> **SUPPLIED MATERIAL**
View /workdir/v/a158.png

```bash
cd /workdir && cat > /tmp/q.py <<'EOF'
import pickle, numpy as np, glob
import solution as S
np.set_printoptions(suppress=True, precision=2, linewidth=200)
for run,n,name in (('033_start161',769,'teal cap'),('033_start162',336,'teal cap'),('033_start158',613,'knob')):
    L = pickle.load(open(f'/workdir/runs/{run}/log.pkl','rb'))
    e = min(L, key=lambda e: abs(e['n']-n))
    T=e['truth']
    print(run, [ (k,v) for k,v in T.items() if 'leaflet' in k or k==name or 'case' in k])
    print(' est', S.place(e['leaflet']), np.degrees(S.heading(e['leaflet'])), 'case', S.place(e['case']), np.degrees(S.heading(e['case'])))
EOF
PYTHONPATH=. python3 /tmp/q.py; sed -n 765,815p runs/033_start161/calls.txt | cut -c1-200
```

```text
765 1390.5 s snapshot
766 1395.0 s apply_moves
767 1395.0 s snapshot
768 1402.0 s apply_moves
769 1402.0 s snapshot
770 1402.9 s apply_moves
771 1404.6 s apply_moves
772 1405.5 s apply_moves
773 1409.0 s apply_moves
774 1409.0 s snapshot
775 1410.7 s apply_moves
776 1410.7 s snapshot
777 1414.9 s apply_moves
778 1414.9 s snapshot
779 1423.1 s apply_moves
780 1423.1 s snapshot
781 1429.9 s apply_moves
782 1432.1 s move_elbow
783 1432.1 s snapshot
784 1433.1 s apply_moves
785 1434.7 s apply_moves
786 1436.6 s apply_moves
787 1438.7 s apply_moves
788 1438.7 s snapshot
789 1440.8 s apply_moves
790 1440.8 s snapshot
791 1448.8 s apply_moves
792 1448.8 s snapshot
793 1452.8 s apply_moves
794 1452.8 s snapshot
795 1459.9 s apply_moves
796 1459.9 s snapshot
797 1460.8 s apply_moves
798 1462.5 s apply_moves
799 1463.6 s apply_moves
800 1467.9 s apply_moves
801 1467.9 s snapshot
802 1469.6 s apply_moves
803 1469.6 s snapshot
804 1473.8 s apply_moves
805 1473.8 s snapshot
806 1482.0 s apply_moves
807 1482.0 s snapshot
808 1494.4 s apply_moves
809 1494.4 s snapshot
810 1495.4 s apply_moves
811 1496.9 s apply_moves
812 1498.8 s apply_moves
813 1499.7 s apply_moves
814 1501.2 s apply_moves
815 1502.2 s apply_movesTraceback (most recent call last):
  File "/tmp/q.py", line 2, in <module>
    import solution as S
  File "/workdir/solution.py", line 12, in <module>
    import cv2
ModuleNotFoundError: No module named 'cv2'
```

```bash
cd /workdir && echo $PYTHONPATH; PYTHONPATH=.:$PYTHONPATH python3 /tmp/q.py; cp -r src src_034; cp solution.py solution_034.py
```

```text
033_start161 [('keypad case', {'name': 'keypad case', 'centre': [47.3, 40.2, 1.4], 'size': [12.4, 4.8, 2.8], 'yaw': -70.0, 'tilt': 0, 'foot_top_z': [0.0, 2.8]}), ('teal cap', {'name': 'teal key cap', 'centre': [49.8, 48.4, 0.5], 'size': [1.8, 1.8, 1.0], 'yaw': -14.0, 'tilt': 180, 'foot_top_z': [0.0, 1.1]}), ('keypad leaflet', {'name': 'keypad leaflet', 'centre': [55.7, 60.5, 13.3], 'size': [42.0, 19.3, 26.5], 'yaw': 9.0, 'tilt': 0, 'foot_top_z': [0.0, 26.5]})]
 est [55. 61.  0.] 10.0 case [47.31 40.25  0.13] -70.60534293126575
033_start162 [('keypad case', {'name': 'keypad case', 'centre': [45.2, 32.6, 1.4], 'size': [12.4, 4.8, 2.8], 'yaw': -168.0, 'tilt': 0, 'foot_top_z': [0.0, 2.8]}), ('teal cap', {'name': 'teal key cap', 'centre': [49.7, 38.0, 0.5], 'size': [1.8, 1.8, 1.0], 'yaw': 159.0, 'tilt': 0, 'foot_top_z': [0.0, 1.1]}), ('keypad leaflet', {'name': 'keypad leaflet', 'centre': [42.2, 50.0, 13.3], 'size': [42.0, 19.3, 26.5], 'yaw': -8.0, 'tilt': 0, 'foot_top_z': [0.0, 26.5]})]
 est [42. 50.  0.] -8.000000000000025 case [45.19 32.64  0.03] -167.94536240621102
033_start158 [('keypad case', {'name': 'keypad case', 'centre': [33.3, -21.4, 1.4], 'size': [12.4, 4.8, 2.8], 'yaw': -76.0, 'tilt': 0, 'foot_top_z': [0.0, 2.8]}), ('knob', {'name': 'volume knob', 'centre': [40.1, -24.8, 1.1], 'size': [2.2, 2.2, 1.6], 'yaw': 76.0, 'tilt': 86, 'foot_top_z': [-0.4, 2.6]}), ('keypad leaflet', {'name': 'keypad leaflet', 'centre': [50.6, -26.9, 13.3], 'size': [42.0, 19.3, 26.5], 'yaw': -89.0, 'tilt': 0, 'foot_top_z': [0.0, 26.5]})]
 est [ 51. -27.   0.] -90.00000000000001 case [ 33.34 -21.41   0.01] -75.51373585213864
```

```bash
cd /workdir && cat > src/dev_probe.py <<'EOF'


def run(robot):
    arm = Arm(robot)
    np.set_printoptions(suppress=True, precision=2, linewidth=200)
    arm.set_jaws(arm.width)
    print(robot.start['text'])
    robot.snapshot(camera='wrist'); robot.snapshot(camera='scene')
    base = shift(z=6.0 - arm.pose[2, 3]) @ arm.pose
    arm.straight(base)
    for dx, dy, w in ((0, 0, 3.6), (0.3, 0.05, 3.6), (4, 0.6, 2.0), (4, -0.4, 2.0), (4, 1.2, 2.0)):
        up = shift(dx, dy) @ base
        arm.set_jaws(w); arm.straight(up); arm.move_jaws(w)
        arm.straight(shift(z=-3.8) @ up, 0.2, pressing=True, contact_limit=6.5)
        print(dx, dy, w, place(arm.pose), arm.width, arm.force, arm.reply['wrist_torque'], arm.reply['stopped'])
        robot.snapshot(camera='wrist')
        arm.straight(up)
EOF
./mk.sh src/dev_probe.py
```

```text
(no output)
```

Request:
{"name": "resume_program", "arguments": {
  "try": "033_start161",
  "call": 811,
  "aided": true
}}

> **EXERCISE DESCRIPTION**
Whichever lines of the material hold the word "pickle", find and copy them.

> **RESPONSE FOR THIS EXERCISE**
import pickle, numpy as np, glob
    L = pickle.load(open(f'/workdir/runs/{run}/log.pkl','rb'))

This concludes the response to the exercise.